Norman Chad, writes about Larry Kehres and the Mount Union football phenomenon at the Boston Globe. Take a look at that article.

FACTS ABOUT MOUNT UNION and LARRY KEHRES

Looking for a good coach?
Larry Kehres coaching makes the Stoops brothers look like beginners.
The Mount Union teams of Larry Kehres have lost only 1 game in the last 7 years (in overtime) and have 109 wins in their last 110 games. Mount Union just broke its previous NCAA record of 54 straight wins from 1996-1999 by winning its 55th consecutive game Saturday, beating Bridgewater 66-0 in an NCAA Division III semifinal playoff game. Since the NCAA Division III has nationwide playoffs to determine the national champion, the ultimate winner every year IS the real champion, and the streak of wins has nothing to do with an easy schedule or faulty polls.
This team is simply the best, year after year, although there are still some records to be broken - see an article byJack R. Weber Jr. in the Alliance, Ohio The-Review.com.

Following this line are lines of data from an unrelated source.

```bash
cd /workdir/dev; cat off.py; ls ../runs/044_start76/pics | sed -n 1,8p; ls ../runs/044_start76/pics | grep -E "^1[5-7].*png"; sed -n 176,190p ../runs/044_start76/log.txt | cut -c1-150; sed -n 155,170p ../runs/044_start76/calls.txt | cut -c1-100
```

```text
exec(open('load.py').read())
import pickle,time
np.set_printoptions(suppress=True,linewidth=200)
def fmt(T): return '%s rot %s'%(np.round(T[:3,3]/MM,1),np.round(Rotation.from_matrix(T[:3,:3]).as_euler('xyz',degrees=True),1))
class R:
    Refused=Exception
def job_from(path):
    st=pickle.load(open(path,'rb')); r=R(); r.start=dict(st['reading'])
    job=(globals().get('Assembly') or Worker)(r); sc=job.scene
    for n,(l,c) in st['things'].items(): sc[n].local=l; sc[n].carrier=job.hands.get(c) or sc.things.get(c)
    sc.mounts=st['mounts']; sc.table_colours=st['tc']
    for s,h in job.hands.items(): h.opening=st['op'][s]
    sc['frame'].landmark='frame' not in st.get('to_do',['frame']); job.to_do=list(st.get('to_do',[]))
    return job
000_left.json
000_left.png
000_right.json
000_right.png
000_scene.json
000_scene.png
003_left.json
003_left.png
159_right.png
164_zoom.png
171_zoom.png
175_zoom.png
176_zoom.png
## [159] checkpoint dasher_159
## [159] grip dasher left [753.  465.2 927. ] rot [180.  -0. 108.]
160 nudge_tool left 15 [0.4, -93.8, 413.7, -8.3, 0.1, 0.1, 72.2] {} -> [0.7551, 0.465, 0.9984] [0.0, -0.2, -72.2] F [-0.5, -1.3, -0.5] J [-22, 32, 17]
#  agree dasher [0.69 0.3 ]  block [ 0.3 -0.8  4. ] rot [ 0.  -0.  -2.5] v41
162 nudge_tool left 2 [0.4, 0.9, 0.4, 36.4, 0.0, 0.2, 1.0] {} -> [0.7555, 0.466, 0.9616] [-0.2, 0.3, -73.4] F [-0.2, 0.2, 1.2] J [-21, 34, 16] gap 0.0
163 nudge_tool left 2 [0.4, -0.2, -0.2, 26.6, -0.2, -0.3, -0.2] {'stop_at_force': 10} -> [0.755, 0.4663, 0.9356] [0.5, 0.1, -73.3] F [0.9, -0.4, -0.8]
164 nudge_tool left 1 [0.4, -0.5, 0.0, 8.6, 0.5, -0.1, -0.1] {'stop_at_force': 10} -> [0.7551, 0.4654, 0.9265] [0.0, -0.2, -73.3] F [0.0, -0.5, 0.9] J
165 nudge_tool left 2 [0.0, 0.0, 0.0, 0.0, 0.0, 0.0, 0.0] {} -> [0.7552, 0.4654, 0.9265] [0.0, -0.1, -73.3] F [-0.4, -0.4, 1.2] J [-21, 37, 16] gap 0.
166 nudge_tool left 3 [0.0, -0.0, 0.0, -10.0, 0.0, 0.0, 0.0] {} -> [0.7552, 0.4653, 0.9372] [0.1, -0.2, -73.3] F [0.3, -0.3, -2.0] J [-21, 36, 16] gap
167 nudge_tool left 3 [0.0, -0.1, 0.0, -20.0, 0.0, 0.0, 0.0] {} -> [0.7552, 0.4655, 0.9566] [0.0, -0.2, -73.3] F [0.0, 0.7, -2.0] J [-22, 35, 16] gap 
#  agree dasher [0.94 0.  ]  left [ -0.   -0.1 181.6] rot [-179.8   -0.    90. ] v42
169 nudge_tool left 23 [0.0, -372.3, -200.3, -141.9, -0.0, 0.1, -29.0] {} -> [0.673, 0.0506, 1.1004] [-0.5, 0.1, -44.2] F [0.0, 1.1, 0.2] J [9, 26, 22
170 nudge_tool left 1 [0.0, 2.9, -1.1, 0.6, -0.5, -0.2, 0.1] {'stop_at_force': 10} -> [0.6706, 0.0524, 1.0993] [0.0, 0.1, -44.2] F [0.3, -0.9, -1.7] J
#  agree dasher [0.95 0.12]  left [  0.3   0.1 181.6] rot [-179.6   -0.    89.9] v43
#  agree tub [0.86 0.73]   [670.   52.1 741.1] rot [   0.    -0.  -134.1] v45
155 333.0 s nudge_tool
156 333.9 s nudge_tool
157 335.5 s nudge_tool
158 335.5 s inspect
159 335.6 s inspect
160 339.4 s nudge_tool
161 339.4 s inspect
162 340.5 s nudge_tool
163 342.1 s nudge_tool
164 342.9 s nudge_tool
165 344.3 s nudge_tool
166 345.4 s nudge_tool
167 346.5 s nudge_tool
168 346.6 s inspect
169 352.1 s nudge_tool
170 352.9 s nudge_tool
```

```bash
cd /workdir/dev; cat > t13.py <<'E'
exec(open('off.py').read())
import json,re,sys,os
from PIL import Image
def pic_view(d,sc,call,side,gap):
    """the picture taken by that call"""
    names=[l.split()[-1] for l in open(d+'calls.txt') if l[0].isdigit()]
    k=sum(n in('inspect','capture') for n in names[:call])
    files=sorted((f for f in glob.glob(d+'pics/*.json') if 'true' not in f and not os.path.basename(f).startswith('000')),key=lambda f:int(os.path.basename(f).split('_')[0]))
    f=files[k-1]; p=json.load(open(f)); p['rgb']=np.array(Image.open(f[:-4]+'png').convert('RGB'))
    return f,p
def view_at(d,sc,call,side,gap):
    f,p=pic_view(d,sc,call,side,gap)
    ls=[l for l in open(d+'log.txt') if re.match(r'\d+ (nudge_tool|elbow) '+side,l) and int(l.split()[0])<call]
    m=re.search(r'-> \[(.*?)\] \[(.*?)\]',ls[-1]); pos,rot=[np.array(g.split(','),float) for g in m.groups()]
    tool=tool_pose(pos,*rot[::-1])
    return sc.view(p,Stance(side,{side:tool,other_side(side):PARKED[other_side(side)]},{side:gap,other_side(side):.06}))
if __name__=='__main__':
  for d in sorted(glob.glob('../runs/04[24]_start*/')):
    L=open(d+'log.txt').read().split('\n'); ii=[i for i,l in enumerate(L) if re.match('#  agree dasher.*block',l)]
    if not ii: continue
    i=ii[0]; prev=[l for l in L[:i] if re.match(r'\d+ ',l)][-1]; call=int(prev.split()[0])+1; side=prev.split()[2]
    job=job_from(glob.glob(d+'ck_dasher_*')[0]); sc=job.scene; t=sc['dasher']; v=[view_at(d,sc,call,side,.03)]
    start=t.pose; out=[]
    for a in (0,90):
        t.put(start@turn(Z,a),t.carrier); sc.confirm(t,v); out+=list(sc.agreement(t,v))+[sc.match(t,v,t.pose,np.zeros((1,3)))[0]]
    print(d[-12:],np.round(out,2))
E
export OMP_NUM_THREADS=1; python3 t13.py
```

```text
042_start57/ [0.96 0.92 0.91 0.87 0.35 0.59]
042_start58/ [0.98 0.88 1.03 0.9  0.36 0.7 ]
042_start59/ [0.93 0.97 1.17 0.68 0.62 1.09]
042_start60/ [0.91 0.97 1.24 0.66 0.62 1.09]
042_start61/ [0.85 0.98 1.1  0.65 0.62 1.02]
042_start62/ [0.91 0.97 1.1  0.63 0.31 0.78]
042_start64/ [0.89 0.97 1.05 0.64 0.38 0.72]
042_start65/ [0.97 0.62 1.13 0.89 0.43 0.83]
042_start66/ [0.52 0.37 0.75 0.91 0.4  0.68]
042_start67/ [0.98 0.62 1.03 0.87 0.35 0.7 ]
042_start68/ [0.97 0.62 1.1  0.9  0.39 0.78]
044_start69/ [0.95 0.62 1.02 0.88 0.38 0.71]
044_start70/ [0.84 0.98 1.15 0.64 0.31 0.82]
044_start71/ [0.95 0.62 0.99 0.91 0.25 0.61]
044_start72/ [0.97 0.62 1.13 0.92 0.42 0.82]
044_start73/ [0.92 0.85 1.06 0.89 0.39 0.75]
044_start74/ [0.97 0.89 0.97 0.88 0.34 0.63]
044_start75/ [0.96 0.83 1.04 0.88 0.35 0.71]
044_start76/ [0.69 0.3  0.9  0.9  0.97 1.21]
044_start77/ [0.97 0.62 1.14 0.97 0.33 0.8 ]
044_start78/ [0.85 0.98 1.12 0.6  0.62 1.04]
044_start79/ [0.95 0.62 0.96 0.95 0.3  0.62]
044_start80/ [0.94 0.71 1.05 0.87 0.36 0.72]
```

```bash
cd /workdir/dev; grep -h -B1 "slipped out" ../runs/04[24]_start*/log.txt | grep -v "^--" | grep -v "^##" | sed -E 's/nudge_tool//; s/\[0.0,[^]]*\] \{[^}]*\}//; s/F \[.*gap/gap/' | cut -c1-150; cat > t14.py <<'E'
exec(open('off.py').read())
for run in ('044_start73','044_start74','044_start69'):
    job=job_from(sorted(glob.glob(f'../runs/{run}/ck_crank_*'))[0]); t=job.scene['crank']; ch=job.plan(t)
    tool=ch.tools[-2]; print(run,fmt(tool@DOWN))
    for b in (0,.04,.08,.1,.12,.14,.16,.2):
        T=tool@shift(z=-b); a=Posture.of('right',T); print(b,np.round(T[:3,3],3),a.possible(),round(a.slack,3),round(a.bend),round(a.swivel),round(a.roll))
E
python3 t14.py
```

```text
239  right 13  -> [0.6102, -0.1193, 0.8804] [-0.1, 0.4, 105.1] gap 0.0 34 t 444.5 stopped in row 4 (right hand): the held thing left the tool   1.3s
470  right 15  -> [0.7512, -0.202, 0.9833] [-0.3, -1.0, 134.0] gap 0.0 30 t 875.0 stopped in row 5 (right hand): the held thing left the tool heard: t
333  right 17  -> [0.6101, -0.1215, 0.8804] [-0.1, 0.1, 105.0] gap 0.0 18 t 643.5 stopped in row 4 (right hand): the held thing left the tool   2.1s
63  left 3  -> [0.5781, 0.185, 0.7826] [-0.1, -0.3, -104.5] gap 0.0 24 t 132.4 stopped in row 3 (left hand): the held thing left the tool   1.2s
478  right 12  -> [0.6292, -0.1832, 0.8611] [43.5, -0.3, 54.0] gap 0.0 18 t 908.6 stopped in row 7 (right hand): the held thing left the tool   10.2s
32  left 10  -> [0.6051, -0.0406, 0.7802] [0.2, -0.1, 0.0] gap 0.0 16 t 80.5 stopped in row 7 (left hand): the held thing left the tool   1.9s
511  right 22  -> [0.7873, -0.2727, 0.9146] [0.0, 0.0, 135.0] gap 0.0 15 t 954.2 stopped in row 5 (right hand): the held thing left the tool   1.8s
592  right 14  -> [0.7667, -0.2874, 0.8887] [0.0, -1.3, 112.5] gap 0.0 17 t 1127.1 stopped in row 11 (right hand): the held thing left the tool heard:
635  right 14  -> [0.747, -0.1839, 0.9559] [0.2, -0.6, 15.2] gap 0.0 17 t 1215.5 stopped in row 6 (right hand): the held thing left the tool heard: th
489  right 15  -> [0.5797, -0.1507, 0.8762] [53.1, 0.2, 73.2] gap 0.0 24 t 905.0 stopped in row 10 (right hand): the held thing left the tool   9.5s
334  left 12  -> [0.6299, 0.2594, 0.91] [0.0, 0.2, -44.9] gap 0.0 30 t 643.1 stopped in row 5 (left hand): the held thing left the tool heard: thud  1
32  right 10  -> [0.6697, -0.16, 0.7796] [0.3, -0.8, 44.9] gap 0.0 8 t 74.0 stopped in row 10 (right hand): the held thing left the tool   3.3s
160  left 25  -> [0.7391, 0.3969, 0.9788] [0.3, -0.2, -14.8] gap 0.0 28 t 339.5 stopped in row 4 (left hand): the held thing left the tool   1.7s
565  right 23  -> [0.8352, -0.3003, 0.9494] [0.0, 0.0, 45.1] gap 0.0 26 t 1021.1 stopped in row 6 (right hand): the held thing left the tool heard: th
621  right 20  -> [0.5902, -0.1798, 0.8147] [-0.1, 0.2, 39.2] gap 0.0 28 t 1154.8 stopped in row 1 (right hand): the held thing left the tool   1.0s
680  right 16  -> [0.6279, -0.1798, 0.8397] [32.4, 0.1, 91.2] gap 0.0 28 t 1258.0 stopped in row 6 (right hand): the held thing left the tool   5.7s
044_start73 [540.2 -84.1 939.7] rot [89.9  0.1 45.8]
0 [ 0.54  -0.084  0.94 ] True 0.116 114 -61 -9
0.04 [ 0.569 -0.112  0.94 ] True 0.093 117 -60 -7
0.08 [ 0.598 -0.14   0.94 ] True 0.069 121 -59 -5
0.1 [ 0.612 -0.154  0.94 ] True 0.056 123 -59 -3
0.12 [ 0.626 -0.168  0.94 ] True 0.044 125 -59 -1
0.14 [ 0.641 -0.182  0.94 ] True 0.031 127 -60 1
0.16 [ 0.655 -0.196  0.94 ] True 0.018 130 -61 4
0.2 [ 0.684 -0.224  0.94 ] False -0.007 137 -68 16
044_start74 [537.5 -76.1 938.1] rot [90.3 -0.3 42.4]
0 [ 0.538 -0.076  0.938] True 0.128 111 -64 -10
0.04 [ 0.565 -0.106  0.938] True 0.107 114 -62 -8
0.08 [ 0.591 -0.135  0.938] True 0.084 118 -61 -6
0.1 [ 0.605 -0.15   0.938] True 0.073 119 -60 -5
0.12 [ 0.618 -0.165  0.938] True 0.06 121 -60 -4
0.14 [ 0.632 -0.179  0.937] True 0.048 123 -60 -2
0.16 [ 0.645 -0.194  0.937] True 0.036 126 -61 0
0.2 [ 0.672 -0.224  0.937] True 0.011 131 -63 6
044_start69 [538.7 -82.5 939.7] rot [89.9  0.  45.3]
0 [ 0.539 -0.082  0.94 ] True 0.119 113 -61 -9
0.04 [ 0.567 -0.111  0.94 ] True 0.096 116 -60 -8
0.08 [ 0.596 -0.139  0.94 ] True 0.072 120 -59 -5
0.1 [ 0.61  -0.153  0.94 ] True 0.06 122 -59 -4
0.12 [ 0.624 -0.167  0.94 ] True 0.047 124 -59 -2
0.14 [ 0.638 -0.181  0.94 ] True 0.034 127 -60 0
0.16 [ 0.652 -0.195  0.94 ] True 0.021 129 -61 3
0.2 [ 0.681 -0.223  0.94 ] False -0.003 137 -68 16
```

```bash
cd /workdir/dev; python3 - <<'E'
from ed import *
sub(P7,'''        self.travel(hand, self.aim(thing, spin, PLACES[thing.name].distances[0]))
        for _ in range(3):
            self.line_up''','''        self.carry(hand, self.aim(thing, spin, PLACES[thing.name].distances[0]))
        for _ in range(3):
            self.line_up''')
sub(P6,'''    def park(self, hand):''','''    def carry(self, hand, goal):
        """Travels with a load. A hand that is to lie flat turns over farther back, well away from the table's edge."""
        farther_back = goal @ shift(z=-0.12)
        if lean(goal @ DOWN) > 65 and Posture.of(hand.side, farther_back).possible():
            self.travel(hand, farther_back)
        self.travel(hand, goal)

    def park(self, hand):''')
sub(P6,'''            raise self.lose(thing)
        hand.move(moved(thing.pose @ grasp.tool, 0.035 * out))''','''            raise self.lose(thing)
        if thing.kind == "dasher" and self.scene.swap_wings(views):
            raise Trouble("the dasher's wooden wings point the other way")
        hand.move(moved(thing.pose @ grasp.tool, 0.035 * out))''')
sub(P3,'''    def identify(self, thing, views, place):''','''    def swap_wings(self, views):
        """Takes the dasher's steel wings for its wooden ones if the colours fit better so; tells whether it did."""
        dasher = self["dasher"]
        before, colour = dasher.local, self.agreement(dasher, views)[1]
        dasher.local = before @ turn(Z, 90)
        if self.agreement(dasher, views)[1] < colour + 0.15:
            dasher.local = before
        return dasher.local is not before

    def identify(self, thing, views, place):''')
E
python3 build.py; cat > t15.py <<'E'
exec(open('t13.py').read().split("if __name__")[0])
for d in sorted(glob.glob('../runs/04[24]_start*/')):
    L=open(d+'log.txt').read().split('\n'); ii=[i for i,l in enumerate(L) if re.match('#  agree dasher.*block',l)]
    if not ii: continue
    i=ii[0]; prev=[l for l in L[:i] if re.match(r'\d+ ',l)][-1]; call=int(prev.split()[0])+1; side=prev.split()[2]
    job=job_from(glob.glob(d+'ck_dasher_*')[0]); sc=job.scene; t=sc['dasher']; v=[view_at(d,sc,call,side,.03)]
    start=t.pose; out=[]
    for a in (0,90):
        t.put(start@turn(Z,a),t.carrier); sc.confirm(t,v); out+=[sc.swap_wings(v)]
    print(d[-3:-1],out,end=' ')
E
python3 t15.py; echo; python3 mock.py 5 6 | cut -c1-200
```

Mount Union (13-0) now plays again this year in the 2003 NCAA Division III final - a final which it has won the last 6 of 7 years. Its opponent is unbeaten (13-0) St. John's of Minnesota, coached by the NCAA's winningest football coach ever, John Gagliardi, who has 413 wins going into the title game. The NCAA Division III final takes place in the Amos Alonzo Stagg Bowl in Salem, Virginia on December 20, 2003 (10 a.m. CST). Who will win? Mount Union, of course. Gagliardi has yet to beat Kehres in 3 head-to-head competitions, and there is no doubting that Gagliardi is himself a great football coach.

Go to this page for a list of articles about the Mount Union phenomenon.

When someone is doing something many people do - i.e. coaching - so much better than his peers, it is remarkable that more attention has not been paid to his principles and methods. What are Kehres' secrets? Here is what I have been able to glean from online articles written about him, his teams and his players.

STOP WHINING ABOUT WHAT YOU DON'T HAVE: MAKE USE OF WHAT YOU HAVE

Stephanie Storm in the Akron Beacon Journal of November 28, 2003, writes in "Team Concept Rules" that:

"When he [Kehres] thinks back to the start of the run that began Mount Union's dominance, Kehres remembers a meeting held among the team's staff in the early '80s when he was an assistant.
'We just decided to quit pouting about what we didn't have and concentrate on improving the players we had,' Kehres said.
'We went with the idea that if some of the players we recruited weren't as good as some others when they arrived, it was our job to help them catch up,' Kehres said. 'It was sort of, "Come on, let's quit whining and feeling sorry for ourselves and make the most of what we've got." ' "


PREPARE YOUR TEAM to PLAY with PASSION

Larry Kehres says that "The job of a coach is to prepare his team."

Players are asked when they come to Mount Union if they have a passion to play football.
Milan Simonich quotes Kehres at the Pittsburgh Post-Gazette concerning his recruiting of players:

"I only ask them three questions, but they're important ... Are you a good man? Do you have a passion for football? Do you plan on getting the grades you're capable of?"

Stephanie Storm quotes Kehres:
"You have to recruit good people, then assist them in their development.''

Mount Union offers NO football scholarships.
About 200 candidates appear for the first practice each year and NO player is ever cut.

DEDICATED and EXPERIENCED COACHING STAFF

The 12-strong coaching staff has numerous experienced coaches well past normal retirement age,
who all know what they are doing. However, there are also some skilled, experienced young coaches as well.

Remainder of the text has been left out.